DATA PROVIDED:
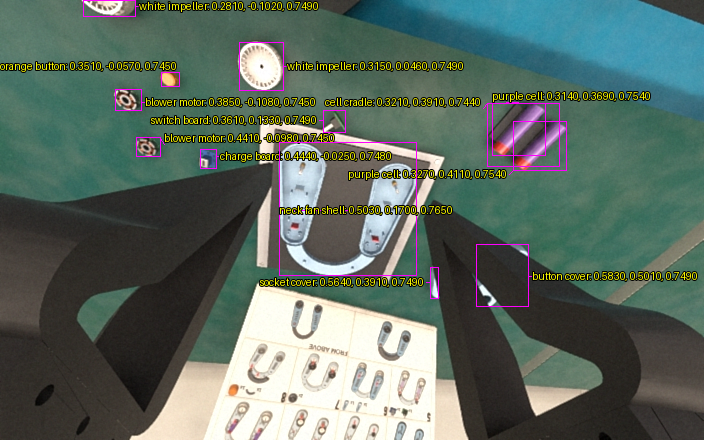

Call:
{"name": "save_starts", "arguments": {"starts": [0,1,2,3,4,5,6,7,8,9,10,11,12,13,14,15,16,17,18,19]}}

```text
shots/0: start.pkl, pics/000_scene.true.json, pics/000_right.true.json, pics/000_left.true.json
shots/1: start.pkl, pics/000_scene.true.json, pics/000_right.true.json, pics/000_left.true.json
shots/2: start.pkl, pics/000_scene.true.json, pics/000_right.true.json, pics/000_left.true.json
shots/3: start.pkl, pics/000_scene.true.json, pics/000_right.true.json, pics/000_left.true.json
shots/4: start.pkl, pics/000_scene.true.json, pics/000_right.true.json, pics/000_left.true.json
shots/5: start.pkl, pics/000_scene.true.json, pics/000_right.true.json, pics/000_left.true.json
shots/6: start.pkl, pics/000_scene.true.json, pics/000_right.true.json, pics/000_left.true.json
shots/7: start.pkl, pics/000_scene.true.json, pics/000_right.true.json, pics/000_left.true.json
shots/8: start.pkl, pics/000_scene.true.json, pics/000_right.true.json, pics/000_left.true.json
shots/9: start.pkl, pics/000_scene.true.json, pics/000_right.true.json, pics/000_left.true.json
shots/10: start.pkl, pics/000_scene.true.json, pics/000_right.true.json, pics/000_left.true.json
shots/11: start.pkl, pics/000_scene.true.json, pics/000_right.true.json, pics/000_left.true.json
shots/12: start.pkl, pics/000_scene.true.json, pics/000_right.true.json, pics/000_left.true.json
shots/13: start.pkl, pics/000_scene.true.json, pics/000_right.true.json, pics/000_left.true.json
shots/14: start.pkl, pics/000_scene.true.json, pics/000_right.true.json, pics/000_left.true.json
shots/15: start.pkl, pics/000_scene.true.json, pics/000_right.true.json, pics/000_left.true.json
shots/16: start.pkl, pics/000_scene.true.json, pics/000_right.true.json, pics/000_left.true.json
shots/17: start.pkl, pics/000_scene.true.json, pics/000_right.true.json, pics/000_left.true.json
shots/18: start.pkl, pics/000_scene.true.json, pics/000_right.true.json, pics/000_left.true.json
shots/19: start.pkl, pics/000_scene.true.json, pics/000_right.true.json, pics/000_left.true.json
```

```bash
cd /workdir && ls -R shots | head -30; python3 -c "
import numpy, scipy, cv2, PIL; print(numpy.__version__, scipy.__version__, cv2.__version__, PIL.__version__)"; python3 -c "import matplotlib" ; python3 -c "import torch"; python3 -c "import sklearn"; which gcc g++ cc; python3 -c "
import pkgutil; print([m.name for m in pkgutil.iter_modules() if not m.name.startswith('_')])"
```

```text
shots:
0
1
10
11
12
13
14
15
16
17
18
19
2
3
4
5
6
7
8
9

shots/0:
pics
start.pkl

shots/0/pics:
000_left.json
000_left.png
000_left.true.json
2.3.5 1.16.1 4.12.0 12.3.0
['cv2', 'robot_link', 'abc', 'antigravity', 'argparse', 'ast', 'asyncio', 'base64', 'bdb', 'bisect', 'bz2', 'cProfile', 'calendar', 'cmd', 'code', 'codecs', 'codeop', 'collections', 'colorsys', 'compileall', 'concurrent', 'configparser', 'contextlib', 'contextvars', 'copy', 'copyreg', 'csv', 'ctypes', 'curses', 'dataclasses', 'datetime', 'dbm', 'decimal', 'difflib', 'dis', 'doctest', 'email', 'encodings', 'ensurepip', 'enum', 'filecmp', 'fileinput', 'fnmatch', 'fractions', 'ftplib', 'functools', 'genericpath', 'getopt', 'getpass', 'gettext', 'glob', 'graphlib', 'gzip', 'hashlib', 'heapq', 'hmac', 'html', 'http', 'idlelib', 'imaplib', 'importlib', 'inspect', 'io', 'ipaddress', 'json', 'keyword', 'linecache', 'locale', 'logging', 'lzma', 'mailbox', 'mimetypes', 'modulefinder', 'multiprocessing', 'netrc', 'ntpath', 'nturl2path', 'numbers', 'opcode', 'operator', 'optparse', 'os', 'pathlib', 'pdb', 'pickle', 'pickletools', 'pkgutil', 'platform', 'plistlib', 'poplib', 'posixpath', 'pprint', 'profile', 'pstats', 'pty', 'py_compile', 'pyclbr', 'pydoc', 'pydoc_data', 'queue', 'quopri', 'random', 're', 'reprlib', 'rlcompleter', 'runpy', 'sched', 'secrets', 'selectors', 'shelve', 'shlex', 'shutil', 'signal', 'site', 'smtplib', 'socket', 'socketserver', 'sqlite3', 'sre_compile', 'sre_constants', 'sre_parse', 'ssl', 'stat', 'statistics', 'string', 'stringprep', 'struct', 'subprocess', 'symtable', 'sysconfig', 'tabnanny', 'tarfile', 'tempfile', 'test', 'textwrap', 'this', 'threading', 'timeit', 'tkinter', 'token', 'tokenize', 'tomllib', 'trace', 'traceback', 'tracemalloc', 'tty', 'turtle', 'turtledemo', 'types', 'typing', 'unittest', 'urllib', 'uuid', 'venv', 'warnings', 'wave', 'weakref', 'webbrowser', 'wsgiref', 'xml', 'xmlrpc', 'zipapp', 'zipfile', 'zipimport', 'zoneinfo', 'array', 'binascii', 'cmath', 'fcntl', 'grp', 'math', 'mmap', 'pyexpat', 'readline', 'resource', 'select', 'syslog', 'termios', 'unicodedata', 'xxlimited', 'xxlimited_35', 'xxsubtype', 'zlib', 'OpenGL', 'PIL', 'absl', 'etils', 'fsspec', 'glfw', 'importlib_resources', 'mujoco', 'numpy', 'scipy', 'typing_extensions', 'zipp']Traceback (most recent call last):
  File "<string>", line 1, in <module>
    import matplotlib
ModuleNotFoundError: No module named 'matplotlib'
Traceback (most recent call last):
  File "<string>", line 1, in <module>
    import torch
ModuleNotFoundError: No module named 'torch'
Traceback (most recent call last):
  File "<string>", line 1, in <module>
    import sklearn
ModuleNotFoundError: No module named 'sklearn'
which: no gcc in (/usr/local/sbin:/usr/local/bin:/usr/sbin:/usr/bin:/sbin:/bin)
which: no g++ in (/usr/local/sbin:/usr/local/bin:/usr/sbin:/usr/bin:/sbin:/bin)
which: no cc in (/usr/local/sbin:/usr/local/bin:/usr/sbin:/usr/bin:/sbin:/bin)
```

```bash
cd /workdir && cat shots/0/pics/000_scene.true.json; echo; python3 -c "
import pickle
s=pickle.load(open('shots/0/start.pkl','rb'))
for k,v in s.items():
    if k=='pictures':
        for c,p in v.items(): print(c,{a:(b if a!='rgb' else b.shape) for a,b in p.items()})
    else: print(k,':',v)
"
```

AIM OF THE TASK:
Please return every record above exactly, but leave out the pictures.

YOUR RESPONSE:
Call:
{"name": "save_starts", "arguments": {"starts": [0,1,2,3,4,5,6,7,8,9,10,11,12,13,14,15,16,17,18,19]}}

```text
shots/0: start.pkl, pics/000_scene.true.json, pics/000_right.true.json, pics/000_left.true.json
shots/1: start.pkl, pics/000_scene.true.json, pics/000_right.true.json, pics/000_left.true.json
shots/2: start.pkl, pics/000_scene.true.json, pics/000_right.true.json, pics/000_left.true.json
shots/3: start.pkl, pics/000_scene.true.json, pics/000_right.true.json, pics/000_left.true.json
shots/4: start.pkl, pics/000_scene.true.json, pics/000_right.true.json, pics/000_left.true.json
shots/5: start.pkl, pics/000_scene.true.json, pics/000_right.true.json, pics/000_left.true.json
shots/6: start.pkl, pics/000_scene.true.json, pics/000_right.true.json, pics/000_left.true.json
shots/7: start.pkl, pics/000_scene.true.json, pics/000_right.true.json, pics/000_left.true.json
shots/8: start.pkl, pics/000_scene.true.json, pics/000_right.true.json, pics/000_left.true.json
shots/9: start.pkl, pics/000_scene.true.json, pics/000_right.true.json, pics/000_left.true.json
shots/10: start.pkl, pics/000_scene.true.json, pics/000_right.true.json, pics/000_left.true.json
shots/11: start.pkl, pics/000_scene.true.json, pics/000_right.true.json, pics/000_left.true.json
shots/12: start.pkl, pics/000_scene.true.json, pics/000_right.true.json, pics/000_left.true.json
shots/13: start.pkl, pics/000_scene.true.json, pics/000_right.true.json, pics/000_left.true.json
shots/14: start.pkl, pics/000_scene.true.json, pics/000_right.true.json, pics/000_left.true.json
shots/15: start.pkl, pics/000_scene.true.json, pics/000_right.true.json, pics/000_left.true.json
shots/16: start.pkl, pics/000_scene.true.json, pics/000_right.true.json, pics/000_left.true.json
shots/17: start.pkl, pics/000_scene.true.json, pics/000_right.true.json, pics/000_left.true.json
shots/18: start.pkl, pics/000_scene.true.json, pics/000_right.true.json, pics/000_left.true.json
shots/19: start.pkl, pics/000_scene.true.json, pics/000_right.true.json, pics/000_left.true.json
```

```bash
cd /workdir && ls -R shots | head -30; python3 -c "
import numpy, scipy, cv2, PIL; print(numpy.__version__, scipy.__version__, cv2.__version__, PIL.__version__)"; python3 -c "import matplotlib" ; python3 -c "import torch"; python3 -c "import sklearn"; which gcc g++ cc; python3 -c "
import pkgutil; print([m.name for m in pkgutil.iter_modules() if not m.name.startswith('_')])"
```

```text
shots:
0
1
10
11
12
13
14
15
16
17
18
19
2
3
4
5
6
7
8
9

shots/0:
pics
start.pkl

shots/0/pics:
000_left.json
000_left.png
000_left.true.json
2.3.5 1.16.1 4.12.0 12.3.0
['cv2', 'robot_link', 'abc', 'antigravity', 'argparse', 'ast', 'asyncio', 'base64', 'bdb', 'bisect', 'bz2', 'cProfile', 'calendar', 'cmd', 'code', 'codecs', 'codeop', 'collections', 'colorsys', 'compileall', 'concurrent', 'configparser', 'contextlib', 'contextvars', 'copy', 'copyreg', 'csv', 'ctypes', 'curses', 'dataclasses', 'datetime', 'dbm', 'decimal', 'difflib', 'dis', 'doctest', 'email', 'encodings', 'ensurepip', 'enum', 'filecmp', 'fileinput', 'fnmatch', 'fractions', 'ftplib', 'functools', 'genericpath', 'getopt', 'getpass', 'gettext', 'glob', 'graphlib', 'gzip', 'hashlib', 'heapq', 'hmac', 'html', 'http', 'idlelib', 'imaplib', 'importlib', 'inspect', 'io', 'ipaddress', 'json', 'keyword', 'linecache', 'locale', 'logging', 'lzma', 'mailbox', 'mimetypes', 'modulefinder', 'multiprocessing', 'netrc', 'ntpath', 'nturl2path', 'numbers', 'opcode', 'operator', 'optparse', 'os', 'pathlib', 'pdb', 'pickle', 'pickletools', 'pkgutil', 'platform', 'plistlib', 'poplib', 'posixpath', 'pprint', 'profile', 'pstats', 'pty', 'py_compile', 'pyclbr', 'pydoc', 'pydoc_data', 'queue', 'quopri', 'random', 're', 'reprlib', 'rlcompleter', 'runpy', 'sched', 'secrets', 'selectors', 'shelve', 'shlex', 'shutil', 'signal', 'site', 'smtplib', 'socket', 'socketserver', 'sqlite3', 'sre_compile', 'sre_constants', 'sre_parse', 'ssl', 'stat', 'statistics', 'string', 'stringprep', 'struct', 'subprocess', 'symtable', 'sysconfig', 'tabnanny', 'tarfile', 'tempfile', 'test', 'textwrap', 'this', 'threading', 'timeit', 'tkinter', 'token', 'tokenize', 'tomllib', 'trace', 'traceback', 'tracemalloc', 'tty', 'turtle', 'turtledemo', 'types', 'typing', 'unittest', 'urllib', 'uuid', 'venv', 'warnings', 'wave', 'weakref', 'webbrowser', 'wsgiref', 'xml', 'xmlrpc', 'zipapp', 'zipfile', 'zipimport', 'zoneinfo', 'array', 'binascii', 'cmath', 'fcntl', 'grp', 'math', 'mmap', 'pyexpat', 'readline', 'resource', 'select', 'syslog', 'termios', 'unicodedata', 'xxlimited', 'xxlimited_35', 'xxsubtype', 'zlib', 'OpenGL', 'PIL', 'absl', 'etils', 'fsspec', 'glfw', 'importlib_resources', 'mujoco', 'numpy', 'scipy', 'typing_extensions', 'zipp']Traceback (most recent call last):
  File "<string>", line 1, in <module>
    import matplotlib
ModuleNotFoundError: No module named 'matplotlib'
Traceback (most recent call last):
  File "<string>", line 1, in <module>
    import torch
ModuleNotFoundError: No module named 'torch'
Traceback (most recent call last):
  File "<string>", line 1, in <module>
    import sklearn
ModuleNotFoundError: No module named 'sklearn'
which: no gcc in (/usr/local/sbin:/usr/local/bin:/usr/sbin:/usr/bin:/sbin:/bin)
which: no g++ in (/usr/local/sbin:/usr/local/bin:/usr/sbin:/usr/bin:/sbin:/bin)
which: no cc in (/usr/local/sbin:/usr/local/bin:/usr/sbin:/usr/bin:/sbin:/bin)
```

```bash
cd /workdir && cat shots/0/pics/000_scene.true.json; echo; python3 -c "
import pickle
s=pickle.load(open('shots/0/start.pkl','rb'))
for k,v in s.items():
    if k=='pictures':
        for c,p in v.items(): print(c,{a:(b if a!='rgb' else b.shape) for a,b in p.items()})
    else: print(k,':',v)
"
```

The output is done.